I am convinced that the reason I received so little hate for these tweets is that the twist, what the story is really about, comes like seven tweets deep. You actually have to read the whole thing to get to the part where it swerves into the political, and by then, I’ve already pretty much got you on my side. That, and I spelled Qanon with an asterisk so their little search algorithms didn’t ping, a trick I learned during Gamergate, because we have to pick up survival tricks now like it’s fucking Vietnam just to get through a day on the internet. The story starts to elevate out of the everyday with the reveal of where the scars actually came from and why I lied, then crests with the line about giving up the moral high ground for more story, then turns it all around and connects this thing about children (the ultimate in authenticity—people constantly assume the behavior of children is an illustration of the natural state of humanity—but the nadir of authority, since people simultaneously do not care what children have to say about anything or believe them when they open their mouths) to a bigger thing about adults that baffles everyone not already involved in it. 

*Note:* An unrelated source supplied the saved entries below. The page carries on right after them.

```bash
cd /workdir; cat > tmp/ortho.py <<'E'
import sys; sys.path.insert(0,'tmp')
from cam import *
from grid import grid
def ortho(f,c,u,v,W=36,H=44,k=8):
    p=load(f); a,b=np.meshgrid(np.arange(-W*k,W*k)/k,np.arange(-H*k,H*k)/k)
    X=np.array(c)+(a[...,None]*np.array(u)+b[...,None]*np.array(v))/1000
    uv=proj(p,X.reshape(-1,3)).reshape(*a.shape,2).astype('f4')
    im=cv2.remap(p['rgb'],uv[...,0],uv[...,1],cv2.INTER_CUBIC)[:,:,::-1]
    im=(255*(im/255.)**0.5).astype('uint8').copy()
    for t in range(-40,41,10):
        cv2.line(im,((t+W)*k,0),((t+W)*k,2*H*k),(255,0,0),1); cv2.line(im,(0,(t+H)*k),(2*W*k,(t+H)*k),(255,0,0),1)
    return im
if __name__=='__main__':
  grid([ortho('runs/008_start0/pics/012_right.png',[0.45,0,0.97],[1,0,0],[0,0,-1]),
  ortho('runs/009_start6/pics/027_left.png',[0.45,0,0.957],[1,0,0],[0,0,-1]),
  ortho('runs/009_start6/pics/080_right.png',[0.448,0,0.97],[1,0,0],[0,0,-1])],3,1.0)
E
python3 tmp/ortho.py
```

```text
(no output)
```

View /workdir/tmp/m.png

It feels true to one group of people because we are all seeing people choose to believe lies right now. It feels true to another group because they were disarmed by a story about children and sharks and unprepared after seven fully 280 character tweets to think about conspiracy theories in a critical light, the very thing that normally makes them intractably defensive and aggressive. The old bait and switch, you might say.

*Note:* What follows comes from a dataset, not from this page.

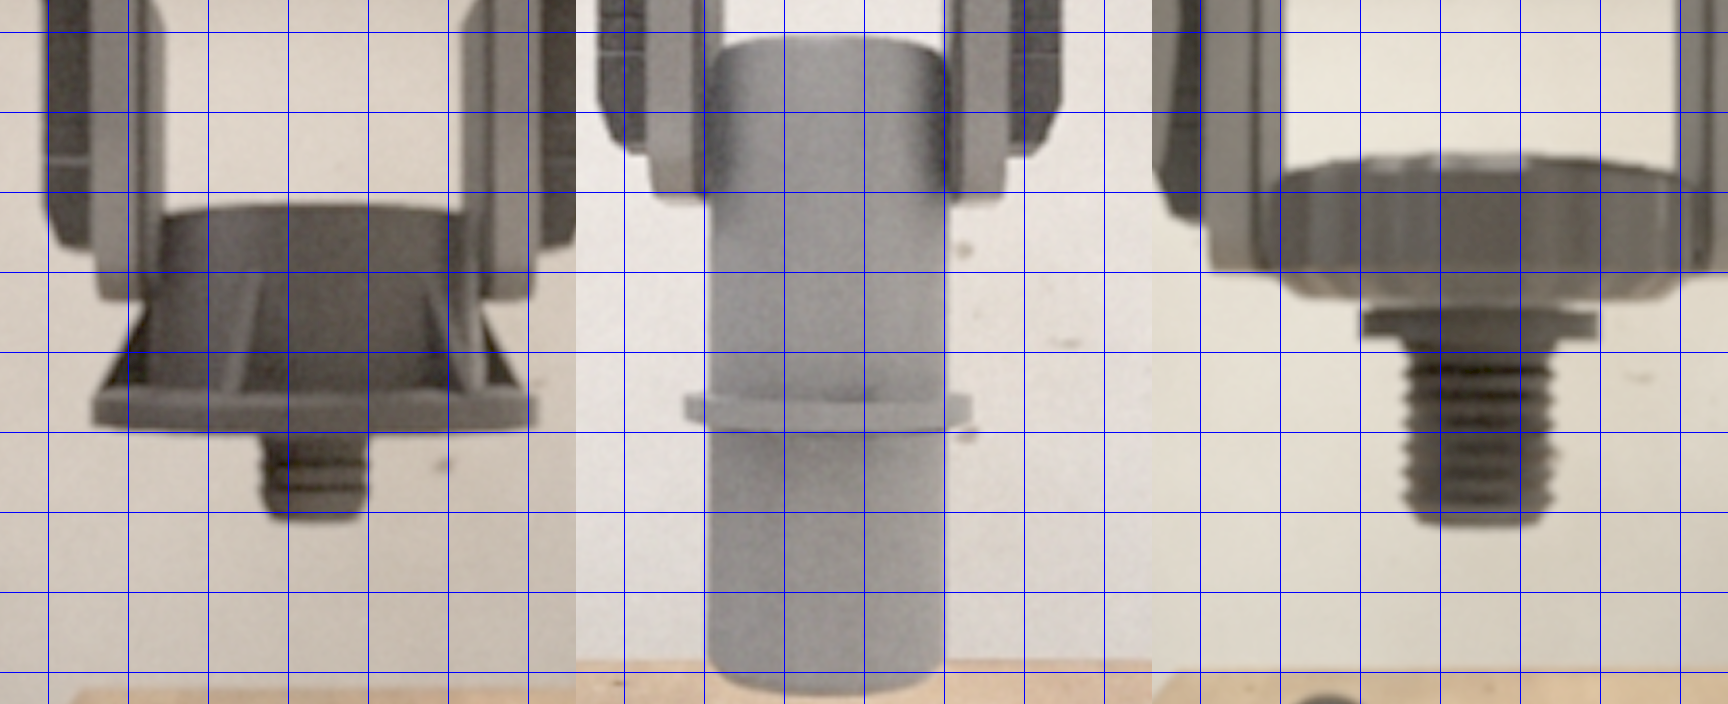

And that is incredibly fucking effective in fiction. It’s all over Space Opera HA HA FUNNY EUROVISION CAMP GLITTER ROCK N ROLL YOKO ONO LOL CLIPPY HAVE YOU CONSIDERED HOW FUCKED UP EVERYTHING IS AND HOW WE TREAT EACH OTHER LIKE SINFUL MEAT? And not just in fiction, either, it’s a super common technique in long-form journalism and essays, it’s even why Rachel Maddow starts most of her segments with a digression about the history of Afghani jewelry or some shit.

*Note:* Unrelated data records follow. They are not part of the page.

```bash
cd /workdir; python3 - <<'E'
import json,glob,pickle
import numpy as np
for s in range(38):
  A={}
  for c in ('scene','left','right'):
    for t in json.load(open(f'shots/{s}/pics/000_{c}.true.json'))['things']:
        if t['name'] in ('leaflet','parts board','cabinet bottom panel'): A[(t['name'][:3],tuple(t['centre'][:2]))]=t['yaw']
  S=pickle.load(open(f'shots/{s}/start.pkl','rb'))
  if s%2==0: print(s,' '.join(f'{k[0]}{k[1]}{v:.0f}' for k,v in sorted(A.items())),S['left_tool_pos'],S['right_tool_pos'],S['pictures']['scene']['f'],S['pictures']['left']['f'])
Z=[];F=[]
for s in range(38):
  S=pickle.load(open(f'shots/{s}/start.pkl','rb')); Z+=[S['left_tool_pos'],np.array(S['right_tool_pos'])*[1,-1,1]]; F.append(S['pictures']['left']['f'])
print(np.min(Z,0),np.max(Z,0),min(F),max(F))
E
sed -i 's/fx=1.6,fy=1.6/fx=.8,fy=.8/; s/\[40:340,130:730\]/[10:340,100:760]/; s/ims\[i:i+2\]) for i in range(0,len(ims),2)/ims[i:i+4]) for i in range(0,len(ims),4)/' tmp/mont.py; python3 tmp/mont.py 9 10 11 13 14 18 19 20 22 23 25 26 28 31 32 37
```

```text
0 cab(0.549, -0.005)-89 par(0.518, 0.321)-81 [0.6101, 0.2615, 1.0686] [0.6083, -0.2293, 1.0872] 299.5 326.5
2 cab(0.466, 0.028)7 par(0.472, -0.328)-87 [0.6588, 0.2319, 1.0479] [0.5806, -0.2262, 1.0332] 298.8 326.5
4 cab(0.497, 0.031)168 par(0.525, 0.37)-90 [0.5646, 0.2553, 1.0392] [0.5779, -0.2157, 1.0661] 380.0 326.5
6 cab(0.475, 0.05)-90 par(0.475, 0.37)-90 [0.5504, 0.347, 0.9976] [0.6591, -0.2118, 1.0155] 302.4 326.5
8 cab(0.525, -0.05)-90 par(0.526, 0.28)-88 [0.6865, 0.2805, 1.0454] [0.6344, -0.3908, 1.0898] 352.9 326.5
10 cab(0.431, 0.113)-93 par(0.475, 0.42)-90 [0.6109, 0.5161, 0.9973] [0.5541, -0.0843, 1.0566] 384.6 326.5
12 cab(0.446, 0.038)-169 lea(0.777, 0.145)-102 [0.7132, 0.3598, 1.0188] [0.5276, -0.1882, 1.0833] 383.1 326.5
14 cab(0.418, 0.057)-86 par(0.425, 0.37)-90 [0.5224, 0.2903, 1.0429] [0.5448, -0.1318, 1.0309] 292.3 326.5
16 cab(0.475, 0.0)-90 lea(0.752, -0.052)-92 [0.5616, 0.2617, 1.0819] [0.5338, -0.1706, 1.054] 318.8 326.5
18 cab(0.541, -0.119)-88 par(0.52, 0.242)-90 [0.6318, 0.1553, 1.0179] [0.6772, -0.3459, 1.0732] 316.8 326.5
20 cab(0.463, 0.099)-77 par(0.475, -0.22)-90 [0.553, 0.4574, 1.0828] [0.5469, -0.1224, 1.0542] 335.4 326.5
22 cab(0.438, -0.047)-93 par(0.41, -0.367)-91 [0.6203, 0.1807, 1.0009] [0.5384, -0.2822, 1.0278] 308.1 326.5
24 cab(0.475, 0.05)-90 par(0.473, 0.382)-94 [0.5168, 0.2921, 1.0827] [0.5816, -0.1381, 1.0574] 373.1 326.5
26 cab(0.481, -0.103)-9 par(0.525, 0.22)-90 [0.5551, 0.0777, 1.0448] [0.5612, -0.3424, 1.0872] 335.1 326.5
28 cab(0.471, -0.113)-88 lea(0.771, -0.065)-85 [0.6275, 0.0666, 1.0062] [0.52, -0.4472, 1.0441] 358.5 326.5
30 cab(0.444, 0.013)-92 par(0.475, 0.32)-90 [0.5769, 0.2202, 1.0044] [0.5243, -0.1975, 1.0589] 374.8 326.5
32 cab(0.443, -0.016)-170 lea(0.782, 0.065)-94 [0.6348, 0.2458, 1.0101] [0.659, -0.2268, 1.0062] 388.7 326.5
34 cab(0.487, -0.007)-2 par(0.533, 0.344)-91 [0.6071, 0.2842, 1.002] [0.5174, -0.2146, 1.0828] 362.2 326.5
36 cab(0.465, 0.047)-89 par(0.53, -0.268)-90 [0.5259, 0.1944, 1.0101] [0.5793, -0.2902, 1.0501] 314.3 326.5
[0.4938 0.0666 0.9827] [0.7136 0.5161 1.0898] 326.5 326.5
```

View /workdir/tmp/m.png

It’s all about getting past the audience’s defenses and pre-formed opinions about what is right and real and actionable and worthy. 

The thing is, not everyone has figured out yet that what feels authoritative and authentic isn’t journalistic at all anymore. We no longer live in Borges and Marquez’ world. Official media has lied to us too many times, for one thing, and now the whole government, Authority with a capital A, is calling more or less all news fake news and our brains are now re-calibrated to question formats that previously expressed an air of utter trustworthiness.

Now, what feels trustworthy to a lot of people, is anything that does not format itself authoritatively. We’ve had a long, long time to grow accustomed to the tone and local quirks of social media, and almost anything that comes through channels we have chosen ourselves and seeded with voices we trust feels more intimate, factual, and absorbing than a real news report, briefing, or article. 

It’s why commercials love putting a YouTube, Instagram, or TikTok frame around their ad for shaving cream. Millions of people have now self-programmed to react to visual cues like that by sorting the content inside the frame into the “not corporate, not selling me anything, just cool people making content for fun” category and reducing their defensiveness to it. 

This is a fucking arms race.

Corporations chase authenticity in order to more effectively increase affection and attachment to their products (hence the HELLO FELLOW KIDS brand Twitter accounts throwing shade designed to go viral and make you think Wendy’s is so hip and with it) by doing an end-run around the jaded consumer-brain who’s seen it all and decided already whether or not to buy it.

The Martian is an amazing example of this in fiction. The whole thing reads very specifically like a Reddit post—in part because it started out as one—and that makes it feel authentic and Mark Watney feel real and immediate in a way much better written works don’t. We’re all reading Social Media Voice every day, it’s how the world comes to us, so a story, even a speculative one, that hits that same way is going to feel intimate and real and authoritative even if it also feels awkward and shallow and a little disorganized—because those are markers of someone being “real” with you rather than planning and editing a narrative meticulously like a robot nerd shill.

We have been so relentlessly sold to and battered with information all our lives that we have begun to defend ourselves by rejecting the truth of anything that sounds too polished as having ulterior motives.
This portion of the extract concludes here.